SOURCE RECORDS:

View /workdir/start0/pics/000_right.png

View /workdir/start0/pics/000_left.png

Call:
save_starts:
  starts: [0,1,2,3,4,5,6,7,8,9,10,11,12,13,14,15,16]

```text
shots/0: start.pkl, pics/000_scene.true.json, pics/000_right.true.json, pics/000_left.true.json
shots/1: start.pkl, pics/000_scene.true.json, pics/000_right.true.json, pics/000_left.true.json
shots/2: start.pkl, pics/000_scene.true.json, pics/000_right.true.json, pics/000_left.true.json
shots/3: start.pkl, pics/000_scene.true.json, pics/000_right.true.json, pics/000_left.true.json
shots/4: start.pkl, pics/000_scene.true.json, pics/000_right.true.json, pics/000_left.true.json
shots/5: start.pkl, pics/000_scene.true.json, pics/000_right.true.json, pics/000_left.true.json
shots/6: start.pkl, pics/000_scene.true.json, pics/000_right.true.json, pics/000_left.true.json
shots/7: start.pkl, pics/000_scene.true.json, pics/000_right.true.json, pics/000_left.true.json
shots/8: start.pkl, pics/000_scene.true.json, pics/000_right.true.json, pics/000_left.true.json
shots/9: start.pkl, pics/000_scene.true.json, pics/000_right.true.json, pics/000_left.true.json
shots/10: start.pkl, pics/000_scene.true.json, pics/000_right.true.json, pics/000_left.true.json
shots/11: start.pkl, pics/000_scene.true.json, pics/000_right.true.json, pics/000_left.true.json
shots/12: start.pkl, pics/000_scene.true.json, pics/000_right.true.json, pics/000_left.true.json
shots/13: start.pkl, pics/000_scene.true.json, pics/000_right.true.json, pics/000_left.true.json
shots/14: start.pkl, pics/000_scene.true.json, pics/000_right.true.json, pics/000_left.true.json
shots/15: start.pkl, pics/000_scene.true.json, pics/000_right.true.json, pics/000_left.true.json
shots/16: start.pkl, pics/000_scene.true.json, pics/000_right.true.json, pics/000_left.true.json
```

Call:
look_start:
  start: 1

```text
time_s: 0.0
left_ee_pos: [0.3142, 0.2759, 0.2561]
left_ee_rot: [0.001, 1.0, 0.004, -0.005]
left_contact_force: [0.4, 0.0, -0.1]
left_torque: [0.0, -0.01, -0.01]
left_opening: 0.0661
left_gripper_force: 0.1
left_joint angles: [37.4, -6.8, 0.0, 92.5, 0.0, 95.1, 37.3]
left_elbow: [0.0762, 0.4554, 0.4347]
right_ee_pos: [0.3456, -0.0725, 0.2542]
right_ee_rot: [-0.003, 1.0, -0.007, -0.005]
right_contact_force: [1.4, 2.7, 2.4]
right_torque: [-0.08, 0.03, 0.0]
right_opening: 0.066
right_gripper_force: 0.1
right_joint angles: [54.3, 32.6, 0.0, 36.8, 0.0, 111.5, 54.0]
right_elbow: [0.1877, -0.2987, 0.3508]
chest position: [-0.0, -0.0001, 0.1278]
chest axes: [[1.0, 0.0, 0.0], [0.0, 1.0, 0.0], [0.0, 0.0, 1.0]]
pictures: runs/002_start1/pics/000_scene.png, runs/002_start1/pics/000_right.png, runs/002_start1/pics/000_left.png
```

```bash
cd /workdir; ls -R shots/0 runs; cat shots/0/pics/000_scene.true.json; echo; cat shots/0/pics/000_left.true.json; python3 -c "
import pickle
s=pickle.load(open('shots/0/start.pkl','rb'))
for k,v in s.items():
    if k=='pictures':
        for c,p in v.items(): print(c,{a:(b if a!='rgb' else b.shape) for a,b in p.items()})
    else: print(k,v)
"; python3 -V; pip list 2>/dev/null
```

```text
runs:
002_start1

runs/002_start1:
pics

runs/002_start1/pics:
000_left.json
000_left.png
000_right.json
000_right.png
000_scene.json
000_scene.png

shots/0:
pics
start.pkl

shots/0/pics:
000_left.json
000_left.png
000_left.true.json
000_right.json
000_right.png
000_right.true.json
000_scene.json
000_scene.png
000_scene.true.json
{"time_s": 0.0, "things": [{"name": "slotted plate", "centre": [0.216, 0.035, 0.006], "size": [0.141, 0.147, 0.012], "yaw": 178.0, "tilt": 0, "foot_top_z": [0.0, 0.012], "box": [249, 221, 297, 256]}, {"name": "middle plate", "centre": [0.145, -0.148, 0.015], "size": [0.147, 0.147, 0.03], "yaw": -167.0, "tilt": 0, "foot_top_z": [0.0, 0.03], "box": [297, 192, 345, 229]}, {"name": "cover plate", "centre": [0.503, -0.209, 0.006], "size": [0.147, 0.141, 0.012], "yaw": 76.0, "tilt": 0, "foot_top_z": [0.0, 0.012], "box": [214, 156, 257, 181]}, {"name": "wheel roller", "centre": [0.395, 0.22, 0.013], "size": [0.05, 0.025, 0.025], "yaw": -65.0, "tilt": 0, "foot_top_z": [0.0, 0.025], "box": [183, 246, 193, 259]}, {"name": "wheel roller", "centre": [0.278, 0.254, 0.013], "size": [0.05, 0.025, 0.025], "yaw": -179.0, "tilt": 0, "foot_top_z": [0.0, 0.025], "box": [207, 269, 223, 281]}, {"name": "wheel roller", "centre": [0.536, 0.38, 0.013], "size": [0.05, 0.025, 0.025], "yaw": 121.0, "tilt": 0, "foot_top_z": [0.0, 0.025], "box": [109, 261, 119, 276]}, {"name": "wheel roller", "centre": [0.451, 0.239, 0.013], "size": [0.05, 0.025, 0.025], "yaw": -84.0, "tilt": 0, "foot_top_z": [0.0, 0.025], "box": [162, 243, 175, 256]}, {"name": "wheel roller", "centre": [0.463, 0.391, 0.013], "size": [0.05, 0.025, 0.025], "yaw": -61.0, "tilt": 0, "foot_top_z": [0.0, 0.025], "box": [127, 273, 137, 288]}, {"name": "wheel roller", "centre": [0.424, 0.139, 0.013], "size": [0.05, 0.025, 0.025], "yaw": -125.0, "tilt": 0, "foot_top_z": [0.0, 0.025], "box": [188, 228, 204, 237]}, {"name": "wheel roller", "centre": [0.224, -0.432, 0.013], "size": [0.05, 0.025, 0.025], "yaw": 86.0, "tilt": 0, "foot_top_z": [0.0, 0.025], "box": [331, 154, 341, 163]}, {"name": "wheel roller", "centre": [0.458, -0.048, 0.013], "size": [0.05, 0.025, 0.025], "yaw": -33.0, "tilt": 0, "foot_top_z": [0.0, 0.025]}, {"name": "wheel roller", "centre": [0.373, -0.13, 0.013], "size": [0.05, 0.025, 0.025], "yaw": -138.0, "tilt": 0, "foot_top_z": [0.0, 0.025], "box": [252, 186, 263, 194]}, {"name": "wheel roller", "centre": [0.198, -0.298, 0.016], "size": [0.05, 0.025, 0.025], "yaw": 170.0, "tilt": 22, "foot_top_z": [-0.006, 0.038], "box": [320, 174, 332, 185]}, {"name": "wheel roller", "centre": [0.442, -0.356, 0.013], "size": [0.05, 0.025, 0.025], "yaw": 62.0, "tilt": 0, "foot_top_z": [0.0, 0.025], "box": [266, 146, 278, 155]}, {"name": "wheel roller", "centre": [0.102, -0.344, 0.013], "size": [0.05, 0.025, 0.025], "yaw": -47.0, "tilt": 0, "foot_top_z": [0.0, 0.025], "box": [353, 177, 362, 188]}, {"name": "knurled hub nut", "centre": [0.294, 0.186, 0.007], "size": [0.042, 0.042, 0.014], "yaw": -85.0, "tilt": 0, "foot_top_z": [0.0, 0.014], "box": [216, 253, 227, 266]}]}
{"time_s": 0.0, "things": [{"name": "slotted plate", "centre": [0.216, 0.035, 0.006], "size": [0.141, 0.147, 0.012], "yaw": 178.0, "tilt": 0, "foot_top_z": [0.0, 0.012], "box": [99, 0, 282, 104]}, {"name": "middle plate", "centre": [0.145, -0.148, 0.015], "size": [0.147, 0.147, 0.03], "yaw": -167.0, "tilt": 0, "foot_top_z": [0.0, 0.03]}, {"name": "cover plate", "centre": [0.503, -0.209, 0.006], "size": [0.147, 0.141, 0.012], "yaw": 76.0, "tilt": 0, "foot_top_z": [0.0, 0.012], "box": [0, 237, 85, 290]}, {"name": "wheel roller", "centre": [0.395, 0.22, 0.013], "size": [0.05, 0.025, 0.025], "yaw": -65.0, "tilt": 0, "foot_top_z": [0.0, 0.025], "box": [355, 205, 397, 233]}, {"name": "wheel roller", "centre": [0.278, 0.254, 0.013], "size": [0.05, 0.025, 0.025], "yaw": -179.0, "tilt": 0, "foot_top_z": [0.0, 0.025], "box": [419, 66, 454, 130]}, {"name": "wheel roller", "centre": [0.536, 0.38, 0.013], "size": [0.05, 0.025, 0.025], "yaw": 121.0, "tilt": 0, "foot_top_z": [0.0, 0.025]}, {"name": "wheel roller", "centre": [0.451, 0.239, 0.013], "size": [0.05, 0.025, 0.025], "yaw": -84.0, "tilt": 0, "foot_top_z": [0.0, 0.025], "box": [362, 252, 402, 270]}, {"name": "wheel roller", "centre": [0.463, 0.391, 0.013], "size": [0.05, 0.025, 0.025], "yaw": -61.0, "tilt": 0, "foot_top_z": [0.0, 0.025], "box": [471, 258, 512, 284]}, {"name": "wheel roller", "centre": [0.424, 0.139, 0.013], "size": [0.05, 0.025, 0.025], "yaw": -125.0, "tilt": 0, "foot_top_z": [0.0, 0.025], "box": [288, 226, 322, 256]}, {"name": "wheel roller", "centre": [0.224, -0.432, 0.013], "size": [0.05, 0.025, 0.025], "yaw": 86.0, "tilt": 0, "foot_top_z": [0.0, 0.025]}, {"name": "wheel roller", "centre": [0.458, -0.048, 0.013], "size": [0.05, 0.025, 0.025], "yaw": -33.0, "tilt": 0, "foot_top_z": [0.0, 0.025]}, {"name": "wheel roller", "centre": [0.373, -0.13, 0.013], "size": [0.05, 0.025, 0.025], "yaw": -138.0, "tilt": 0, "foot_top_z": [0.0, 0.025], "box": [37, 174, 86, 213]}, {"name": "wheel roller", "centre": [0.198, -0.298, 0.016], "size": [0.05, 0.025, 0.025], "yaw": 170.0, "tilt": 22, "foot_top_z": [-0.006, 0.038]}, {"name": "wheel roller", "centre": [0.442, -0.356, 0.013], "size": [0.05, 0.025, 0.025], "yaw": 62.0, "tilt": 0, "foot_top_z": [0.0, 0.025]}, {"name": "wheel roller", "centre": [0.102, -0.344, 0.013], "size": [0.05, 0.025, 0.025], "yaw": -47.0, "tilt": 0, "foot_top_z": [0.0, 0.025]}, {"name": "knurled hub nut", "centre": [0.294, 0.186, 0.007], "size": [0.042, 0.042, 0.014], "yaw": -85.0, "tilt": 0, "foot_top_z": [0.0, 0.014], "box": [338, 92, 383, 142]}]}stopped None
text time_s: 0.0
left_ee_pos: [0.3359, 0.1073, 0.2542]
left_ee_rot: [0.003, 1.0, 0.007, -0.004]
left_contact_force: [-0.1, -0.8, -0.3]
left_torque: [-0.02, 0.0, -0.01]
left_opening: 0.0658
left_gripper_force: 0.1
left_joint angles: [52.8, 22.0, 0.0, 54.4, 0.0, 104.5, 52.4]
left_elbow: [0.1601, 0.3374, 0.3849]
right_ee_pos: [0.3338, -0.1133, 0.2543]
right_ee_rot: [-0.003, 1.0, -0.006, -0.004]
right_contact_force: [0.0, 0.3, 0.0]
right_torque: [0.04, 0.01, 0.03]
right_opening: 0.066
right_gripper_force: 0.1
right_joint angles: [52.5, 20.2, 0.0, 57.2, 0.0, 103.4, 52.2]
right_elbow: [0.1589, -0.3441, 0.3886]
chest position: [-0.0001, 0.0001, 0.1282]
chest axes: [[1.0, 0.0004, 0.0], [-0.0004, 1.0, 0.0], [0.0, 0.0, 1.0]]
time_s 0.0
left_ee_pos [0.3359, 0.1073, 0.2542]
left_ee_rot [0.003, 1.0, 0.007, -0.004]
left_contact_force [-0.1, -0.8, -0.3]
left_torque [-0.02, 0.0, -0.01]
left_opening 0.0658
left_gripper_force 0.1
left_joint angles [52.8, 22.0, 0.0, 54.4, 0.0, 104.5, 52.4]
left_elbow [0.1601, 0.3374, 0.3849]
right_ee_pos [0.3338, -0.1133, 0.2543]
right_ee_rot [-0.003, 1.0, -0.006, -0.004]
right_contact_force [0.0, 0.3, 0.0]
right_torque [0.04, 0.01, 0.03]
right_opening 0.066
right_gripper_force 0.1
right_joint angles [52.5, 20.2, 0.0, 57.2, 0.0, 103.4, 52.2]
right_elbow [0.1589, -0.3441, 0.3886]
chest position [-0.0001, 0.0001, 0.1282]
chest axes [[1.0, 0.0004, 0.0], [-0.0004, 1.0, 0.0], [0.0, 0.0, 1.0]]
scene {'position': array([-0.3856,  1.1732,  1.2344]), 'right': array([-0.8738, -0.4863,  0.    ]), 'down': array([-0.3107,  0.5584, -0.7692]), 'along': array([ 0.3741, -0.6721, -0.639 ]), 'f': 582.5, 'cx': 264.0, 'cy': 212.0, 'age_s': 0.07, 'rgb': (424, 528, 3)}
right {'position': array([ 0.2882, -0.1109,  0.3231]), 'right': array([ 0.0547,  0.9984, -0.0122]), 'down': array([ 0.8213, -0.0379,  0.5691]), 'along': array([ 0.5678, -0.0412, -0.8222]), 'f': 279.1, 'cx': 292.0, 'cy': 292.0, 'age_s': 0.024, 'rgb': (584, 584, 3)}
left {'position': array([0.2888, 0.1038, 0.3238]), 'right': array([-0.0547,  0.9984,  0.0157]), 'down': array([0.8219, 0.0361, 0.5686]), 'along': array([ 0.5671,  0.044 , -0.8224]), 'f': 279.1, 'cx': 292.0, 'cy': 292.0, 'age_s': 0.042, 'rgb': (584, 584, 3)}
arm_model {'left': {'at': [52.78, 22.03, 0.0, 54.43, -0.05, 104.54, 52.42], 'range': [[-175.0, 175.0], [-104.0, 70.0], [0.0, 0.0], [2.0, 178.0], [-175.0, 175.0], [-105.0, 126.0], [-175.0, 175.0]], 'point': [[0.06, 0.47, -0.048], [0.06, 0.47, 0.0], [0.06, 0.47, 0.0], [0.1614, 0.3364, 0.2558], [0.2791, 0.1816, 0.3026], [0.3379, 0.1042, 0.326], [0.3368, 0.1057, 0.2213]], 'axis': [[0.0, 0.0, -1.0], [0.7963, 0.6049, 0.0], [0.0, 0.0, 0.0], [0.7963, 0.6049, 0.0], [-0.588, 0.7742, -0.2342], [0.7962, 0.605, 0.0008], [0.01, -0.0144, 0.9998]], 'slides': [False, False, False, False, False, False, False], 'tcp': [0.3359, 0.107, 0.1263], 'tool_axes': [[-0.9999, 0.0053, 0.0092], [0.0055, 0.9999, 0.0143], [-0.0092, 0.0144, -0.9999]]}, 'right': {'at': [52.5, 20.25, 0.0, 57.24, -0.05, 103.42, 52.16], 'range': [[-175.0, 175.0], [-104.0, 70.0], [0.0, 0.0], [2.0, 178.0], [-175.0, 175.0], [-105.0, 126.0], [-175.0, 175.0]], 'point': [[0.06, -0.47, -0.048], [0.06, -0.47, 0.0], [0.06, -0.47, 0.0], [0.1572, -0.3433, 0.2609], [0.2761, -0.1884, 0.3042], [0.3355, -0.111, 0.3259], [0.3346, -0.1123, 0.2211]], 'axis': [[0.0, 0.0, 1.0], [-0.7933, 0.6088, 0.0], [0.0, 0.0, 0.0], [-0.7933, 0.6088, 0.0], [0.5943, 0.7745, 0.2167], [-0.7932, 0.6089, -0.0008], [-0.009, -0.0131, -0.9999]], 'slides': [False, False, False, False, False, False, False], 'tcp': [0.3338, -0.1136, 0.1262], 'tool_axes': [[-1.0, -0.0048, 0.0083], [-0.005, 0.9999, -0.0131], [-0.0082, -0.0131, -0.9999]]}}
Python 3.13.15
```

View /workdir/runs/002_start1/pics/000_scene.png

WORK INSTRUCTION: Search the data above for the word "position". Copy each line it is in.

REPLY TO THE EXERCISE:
chest position: [-0.0, -0.0001, 0.1278]
chest position: [-0.0001, 0.0001, 0.1282]
chest position [-0.0001, 0.0001, 0.1282]
scene {'position': array([-0.3856,  1.1732,  1.2344]), 'right': array([-0.8738, -0.4863,  0.    ]), 'down': array([-0.3107,  0.5584, -0.7692]), 'along': array([ 0.3741, -0.6721, -0.639 ]), 'f': 582.5, 'cx': 264.0, 'cy': 212.0, 'age_s': 0.07, 'rgb': (424, 528, 3)}
right {'position': array([ 0.2882, -0.1109,  0.3231]), 'right': array([ 0.0547,  0.9984, -0.0122]), 'down': array([ 0.8213, -0.0379,  0.5691]), 'along': array([ 0.5678, -0.0412, -0.8222]), 'f': 279.1, 'cx': 292.0, 'cy': 292.0, 'age_s': 0.024, 'rgb': (584, 584, 3)}
left {'position': array([0.2888, 0.1038, 0.3238]), 'right': array([-0.0547,  0.9984,  0.0157]), 'down': array([0.8219, 0.0361, 0.5686]), 'along': array([ 0.5671,  0.044 , -0.8224]), 'f': 279.1, 'cx': 292.0, 'cy': 292.0, 'age_s': 0.042, 'rgb': (584, 584, 3)}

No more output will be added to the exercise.